£50m partnership to reduce hundreds of thousands of preventable newborn deaths in Africa

Chatinkha nursery

Hundreds of thousands of babies could be saved through a major new global health consortium launched this week, which aims to close the newborn care gap in hospitals across Africa.

Worldwide, almost half of childhood deaths occur in newborns (the first four weeks of life), totalling 2.5 million each year, with the highest risks and slowest progress in Africa. Currently, it will be more than a century until African newborns have the same survival chance as a baby born in the UK.

NEST360° is a new multi-organisation partnership including the London School of Hygiene & Tropical Medicine (LSHTM), Rice University's Rice 360° Institute for Global Health in the US, and the Malawi College of Medicine, as well as leading institutions across Africa. Initially focusing on Malawi, Kenya and Tanzania, the partnership will make a lasting impact, working closely with governments, local healthworkers and universities.

The NEST360°partnership is funded by some the world's largest private foundations, including the Bill & Melinda Gates Foundation, the John T. and Catherine D. MacArthur Foundation, the Lemelson Foundation, the Children's Investment Fund Foundation, and the ELMA Foundation.

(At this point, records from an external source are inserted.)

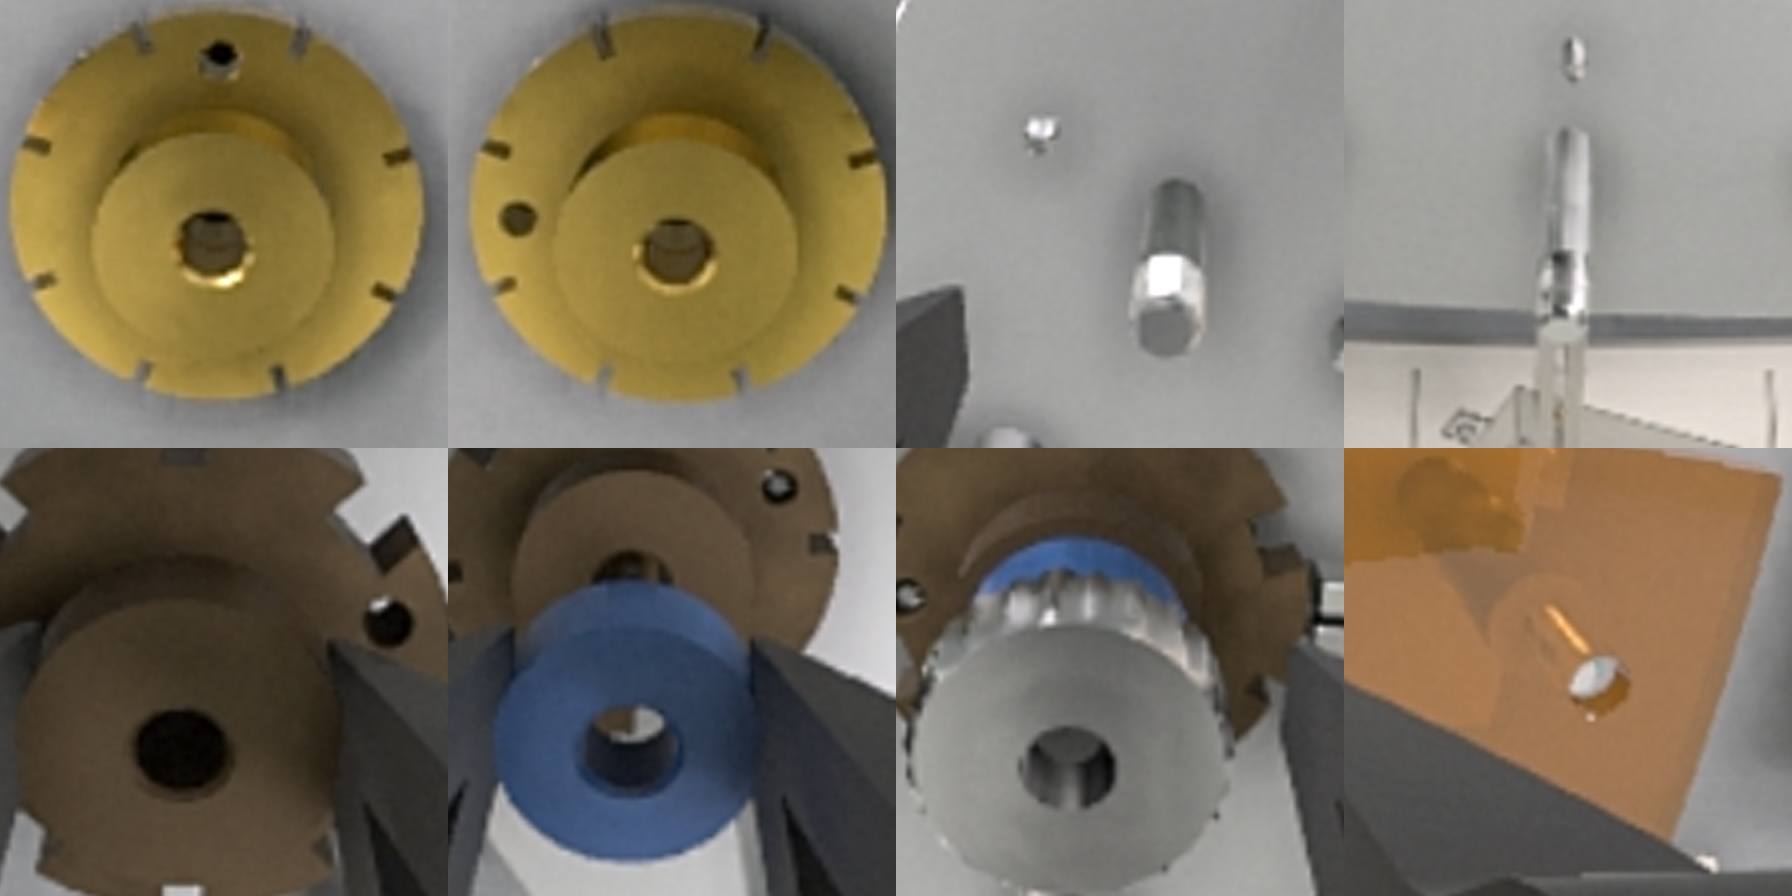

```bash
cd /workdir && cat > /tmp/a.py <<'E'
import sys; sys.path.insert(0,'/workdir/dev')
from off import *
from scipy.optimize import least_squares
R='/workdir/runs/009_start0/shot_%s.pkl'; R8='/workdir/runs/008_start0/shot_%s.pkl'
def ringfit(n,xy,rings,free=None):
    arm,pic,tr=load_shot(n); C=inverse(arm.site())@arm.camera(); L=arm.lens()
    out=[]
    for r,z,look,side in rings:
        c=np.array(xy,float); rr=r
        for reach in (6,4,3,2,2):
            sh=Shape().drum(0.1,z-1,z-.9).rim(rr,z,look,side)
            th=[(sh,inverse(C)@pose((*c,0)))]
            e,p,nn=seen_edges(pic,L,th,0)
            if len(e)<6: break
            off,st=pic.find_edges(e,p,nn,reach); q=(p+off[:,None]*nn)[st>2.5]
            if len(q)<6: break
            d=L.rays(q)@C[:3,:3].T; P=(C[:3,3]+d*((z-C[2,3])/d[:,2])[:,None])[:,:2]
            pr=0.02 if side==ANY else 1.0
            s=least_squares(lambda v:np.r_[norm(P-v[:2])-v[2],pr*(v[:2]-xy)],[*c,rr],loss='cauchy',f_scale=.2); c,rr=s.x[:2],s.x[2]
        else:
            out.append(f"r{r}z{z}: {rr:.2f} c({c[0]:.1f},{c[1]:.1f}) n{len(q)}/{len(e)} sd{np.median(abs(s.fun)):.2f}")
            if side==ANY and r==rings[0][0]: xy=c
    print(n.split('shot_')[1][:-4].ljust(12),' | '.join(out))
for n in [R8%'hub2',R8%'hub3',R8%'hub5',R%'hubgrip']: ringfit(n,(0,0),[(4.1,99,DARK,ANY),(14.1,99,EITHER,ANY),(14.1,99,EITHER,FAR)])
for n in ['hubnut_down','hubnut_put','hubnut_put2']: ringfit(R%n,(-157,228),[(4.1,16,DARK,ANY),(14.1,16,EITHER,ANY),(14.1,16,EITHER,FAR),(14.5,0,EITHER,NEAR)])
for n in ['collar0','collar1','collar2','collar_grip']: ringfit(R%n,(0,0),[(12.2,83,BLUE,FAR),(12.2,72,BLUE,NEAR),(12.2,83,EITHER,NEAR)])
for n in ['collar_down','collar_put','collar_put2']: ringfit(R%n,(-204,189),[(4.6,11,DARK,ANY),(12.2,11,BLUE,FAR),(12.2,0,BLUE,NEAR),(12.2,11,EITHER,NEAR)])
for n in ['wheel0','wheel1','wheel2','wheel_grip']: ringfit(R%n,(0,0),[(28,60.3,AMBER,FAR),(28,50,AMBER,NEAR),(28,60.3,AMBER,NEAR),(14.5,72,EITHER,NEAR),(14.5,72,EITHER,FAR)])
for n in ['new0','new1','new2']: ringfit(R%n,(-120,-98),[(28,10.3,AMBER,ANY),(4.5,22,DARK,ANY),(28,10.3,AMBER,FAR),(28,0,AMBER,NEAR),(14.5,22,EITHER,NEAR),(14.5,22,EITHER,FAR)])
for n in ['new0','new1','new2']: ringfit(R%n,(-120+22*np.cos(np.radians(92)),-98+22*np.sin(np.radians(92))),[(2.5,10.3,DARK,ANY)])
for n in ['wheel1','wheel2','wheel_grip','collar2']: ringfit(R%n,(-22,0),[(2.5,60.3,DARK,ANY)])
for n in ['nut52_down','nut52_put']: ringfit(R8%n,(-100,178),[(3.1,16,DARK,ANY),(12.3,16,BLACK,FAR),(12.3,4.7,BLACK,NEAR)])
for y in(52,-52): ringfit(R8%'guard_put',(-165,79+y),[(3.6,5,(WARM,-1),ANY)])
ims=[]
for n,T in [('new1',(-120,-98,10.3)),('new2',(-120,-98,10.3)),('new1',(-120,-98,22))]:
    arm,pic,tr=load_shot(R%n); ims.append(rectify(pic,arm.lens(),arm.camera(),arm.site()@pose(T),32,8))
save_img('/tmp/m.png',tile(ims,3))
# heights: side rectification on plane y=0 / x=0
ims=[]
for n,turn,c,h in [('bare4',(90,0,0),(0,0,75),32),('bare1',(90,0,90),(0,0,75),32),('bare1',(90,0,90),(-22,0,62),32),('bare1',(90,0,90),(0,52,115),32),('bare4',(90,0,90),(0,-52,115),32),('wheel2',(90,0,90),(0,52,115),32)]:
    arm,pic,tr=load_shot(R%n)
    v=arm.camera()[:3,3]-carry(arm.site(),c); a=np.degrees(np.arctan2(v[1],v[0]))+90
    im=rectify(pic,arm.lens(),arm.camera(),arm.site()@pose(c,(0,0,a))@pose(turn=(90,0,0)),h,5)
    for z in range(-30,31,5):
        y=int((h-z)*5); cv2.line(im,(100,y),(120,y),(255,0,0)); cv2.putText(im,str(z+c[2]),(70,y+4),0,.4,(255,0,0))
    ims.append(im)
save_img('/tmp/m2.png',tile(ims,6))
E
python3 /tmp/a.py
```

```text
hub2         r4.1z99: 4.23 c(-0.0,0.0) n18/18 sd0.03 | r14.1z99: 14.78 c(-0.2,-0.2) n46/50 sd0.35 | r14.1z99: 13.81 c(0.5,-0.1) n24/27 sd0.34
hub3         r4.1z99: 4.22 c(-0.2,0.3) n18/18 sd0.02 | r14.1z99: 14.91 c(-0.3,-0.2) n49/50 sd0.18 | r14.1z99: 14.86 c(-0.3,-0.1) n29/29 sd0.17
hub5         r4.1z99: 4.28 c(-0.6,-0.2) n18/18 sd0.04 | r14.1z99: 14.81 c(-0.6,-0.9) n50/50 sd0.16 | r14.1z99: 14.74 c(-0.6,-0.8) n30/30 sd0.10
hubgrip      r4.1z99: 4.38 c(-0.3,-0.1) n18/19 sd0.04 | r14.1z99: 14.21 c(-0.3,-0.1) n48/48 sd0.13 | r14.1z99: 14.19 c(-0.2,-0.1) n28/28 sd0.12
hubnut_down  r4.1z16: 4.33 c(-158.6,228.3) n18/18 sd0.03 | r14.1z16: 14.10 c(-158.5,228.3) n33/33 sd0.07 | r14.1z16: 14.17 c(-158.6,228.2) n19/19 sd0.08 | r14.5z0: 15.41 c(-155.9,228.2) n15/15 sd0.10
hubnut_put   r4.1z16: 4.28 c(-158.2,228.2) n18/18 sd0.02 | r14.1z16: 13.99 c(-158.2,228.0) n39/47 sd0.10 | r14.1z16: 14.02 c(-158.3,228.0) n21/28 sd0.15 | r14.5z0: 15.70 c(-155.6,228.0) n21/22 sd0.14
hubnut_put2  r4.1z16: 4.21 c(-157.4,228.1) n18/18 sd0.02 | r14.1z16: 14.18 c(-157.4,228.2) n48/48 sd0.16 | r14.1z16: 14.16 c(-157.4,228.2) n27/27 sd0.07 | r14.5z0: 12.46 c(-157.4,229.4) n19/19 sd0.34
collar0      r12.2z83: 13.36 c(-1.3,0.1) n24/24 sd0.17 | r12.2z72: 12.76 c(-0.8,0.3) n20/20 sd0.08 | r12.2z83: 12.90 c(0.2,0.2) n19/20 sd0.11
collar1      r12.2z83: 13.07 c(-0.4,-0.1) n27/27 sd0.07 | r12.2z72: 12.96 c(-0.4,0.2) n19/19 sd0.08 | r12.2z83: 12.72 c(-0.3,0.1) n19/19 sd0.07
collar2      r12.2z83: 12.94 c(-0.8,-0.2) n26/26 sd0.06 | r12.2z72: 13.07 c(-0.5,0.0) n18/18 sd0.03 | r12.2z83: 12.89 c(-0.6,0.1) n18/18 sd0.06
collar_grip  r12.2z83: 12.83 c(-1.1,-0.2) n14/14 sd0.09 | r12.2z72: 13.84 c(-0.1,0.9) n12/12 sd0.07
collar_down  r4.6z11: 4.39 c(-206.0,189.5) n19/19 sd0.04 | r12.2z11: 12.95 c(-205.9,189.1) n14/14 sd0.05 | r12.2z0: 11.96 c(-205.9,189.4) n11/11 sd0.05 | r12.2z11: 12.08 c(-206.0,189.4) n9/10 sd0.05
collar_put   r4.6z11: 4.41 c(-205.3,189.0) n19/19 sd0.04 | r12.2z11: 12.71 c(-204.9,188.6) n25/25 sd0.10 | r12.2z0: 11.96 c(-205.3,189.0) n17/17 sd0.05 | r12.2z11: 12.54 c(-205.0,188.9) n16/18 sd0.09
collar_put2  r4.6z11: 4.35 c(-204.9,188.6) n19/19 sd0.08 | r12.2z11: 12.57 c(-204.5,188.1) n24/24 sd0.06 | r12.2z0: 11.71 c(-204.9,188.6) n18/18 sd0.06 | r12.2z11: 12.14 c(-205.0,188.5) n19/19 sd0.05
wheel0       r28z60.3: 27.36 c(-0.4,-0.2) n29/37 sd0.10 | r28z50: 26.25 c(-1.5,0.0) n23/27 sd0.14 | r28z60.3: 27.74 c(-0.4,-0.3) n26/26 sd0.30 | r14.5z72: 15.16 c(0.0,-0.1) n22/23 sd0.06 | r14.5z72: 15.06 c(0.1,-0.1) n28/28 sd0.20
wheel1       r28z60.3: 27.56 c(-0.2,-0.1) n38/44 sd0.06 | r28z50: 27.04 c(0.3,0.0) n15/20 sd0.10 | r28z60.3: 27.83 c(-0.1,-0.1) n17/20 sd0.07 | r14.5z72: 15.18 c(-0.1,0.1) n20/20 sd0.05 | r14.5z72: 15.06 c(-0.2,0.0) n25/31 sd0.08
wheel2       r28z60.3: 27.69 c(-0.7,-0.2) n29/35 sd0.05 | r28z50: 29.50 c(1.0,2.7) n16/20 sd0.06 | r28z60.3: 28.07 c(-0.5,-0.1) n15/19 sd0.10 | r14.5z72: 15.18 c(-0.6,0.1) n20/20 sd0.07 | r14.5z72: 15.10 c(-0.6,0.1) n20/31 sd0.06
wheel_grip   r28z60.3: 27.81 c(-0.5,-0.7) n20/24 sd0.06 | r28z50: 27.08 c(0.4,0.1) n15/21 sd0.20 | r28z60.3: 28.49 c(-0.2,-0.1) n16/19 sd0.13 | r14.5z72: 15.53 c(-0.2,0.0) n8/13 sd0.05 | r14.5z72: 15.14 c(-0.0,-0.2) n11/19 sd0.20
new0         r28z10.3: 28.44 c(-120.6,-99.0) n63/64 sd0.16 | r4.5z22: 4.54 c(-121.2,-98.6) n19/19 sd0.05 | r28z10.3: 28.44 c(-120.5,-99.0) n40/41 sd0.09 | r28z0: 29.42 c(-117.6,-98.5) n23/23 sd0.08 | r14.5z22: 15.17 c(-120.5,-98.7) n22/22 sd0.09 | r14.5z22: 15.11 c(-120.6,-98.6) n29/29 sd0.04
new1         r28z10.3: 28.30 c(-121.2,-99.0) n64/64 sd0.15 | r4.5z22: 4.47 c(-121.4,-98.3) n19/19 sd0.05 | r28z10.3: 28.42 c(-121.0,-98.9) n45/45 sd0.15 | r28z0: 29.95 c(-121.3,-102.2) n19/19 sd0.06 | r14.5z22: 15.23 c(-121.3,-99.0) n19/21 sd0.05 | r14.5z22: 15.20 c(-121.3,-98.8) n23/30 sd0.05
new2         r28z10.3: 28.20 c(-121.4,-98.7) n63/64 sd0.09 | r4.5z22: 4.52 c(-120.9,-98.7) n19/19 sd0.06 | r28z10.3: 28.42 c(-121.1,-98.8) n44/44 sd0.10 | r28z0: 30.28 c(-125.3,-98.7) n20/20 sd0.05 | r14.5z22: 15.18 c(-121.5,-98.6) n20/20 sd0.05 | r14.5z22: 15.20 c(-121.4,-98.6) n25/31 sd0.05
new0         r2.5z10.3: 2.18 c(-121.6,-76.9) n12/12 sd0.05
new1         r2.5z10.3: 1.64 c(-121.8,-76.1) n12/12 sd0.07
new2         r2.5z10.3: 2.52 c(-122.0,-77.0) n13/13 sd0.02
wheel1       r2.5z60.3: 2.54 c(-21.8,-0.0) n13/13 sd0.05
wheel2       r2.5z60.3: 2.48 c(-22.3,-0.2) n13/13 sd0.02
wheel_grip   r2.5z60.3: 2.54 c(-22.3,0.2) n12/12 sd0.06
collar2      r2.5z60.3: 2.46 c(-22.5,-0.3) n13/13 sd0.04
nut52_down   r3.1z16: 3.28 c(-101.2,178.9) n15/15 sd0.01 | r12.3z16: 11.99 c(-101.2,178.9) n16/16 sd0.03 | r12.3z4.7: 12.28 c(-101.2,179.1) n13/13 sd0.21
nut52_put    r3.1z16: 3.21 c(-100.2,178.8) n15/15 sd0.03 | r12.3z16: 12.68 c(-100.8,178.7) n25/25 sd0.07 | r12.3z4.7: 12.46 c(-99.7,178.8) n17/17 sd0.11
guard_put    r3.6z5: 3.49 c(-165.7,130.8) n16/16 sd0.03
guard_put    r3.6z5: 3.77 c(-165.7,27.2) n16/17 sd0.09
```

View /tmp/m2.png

Currently, around 28 in every 1,000 babies in Sub-Saharan Africa die in the first month of life. The NEST360° initiative will support the United Nation's target of halving this number by 2030.

Most newborn deaths could be prevented by ensuring effective use of lifesaving medical technologies. NEST (Newborn Essential Solutions and Technologies) is a bundle of affordable medical devices and diagnostics. NEST devices are selected to address problems that kill newborns, like breathing difficulties, infection, jaundice and hypothermia. These issues especially affect the most vulnerable babies who are born prematurely.

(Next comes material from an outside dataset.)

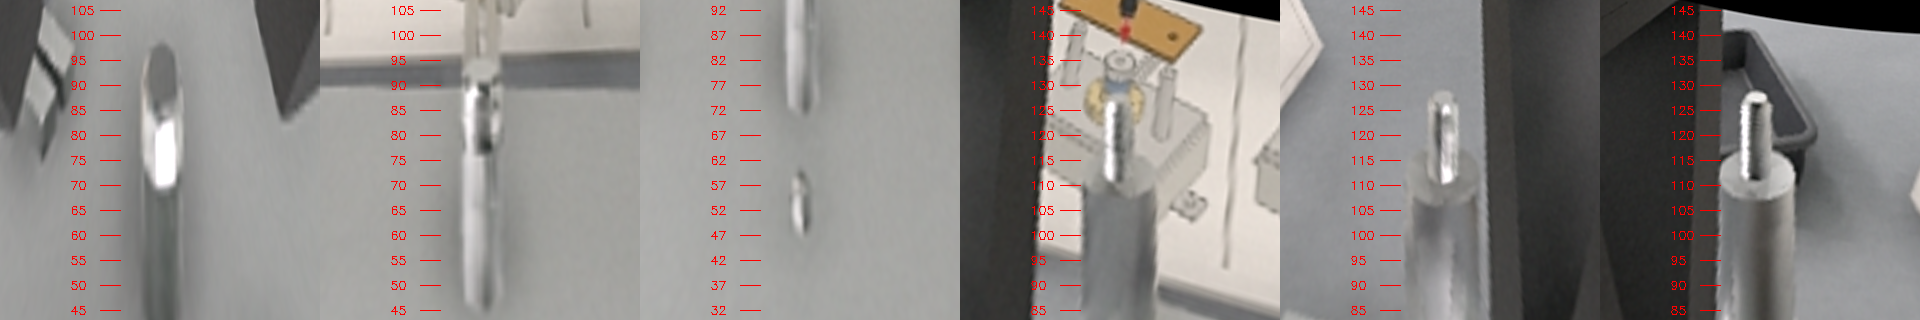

Newborn care units in Africa often rely on a random selection of donated medical equipment, not designed for heat, humidity, and electrical surges, resulting in "equipment graveyards." By delivering one device or one training session at time the problem is perpetuated. Transforming progress in a sustainable way requires a bundle of devices, integrated training for clinicians and biomedical engineers, and locally-owned data to drive quality of care.

Joy Lawn, Professor of Maternal, Reproductive and Child Health at the London School of Hygiene & Tropical Medicine and NEST360° co-founder, said, "Every year more than one million African parents experience the death of their newborn baby. LSHTM catalysed the United Nation's global target to end these preventable deaths by 2030 - just 10 years from now. Most African countries need to more than double the rate of progress to meet that target.

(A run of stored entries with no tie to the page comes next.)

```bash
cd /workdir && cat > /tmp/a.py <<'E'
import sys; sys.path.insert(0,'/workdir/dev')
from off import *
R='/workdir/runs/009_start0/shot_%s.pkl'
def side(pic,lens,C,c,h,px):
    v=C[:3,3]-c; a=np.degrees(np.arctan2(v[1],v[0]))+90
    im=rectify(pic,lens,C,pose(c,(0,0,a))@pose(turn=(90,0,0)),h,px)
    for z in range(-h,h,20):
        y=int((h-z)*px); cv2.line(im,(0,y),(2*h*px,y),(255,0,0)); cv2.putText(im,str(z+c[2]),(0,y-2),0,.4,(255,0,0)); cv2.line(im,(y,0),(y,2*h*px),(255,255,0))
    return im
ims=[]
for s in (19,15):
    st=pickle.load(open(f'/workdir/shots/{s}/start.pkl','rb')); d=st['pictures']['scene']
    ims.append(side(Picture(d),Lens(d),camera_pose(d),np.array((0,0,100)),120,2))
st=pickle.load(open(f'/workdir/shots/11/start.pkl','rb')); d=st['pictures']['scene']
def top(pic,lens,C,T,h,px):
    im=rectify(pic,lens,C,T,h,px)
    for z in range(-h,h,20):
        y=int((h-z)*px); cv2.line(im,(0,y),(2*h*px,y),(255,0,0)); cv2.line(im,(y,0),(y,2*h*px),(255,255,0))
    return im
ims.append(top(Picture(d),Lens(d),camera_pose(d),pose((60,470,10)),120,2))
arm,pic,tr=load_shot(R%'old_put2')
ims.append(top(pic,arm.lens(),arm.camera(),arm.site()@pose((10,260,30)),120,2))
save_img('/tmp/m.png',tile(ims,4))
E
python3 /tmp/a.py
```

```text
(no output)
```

"NEST360 is the best chance yet to transform this trajectory through a package of innovative, robust technologies and integrated implementation. As someone who was nearly a newborn death in rural Africa myself, I am delighted to be part of this NEST360 team led by women engineers and scientists across Africa."

Professor Rebecca Richards-Kortum of Rice University and NEST360° co-founder said: "Today, most women in Africa deliver their babies in health facilities, but clinicians working in those facilities do not have the technology they need to care for small and sick babies. The NEST team will work together to identify high-quality, affordable technologies to fill this gap. Where needed, NEST engineers in the U.S. and Africa will work together to develop new technologies to save newborn lives. And we will partner with educational institutions and the private sector to scale up what works best. History shows that saving newborns is perhaps the most powerful key to initiating economic development in poor nations."

Dr. Queen Dube, a clinical paediatric specialist from the Malawi College of Medicine, said: "Newborn mortality cannot be tackled piecemeal. It does no good to offer supportive breathing to a baby that is too cold or suffering from untreated jaundice. And it does little good to provide technology to a hospital that cannot repair or properly use it. The solution to newborn mortality is more than affordable, repairable technologies, it is the financing and distribution systems to get them into hospitals and the education and training to use them to maximum effect."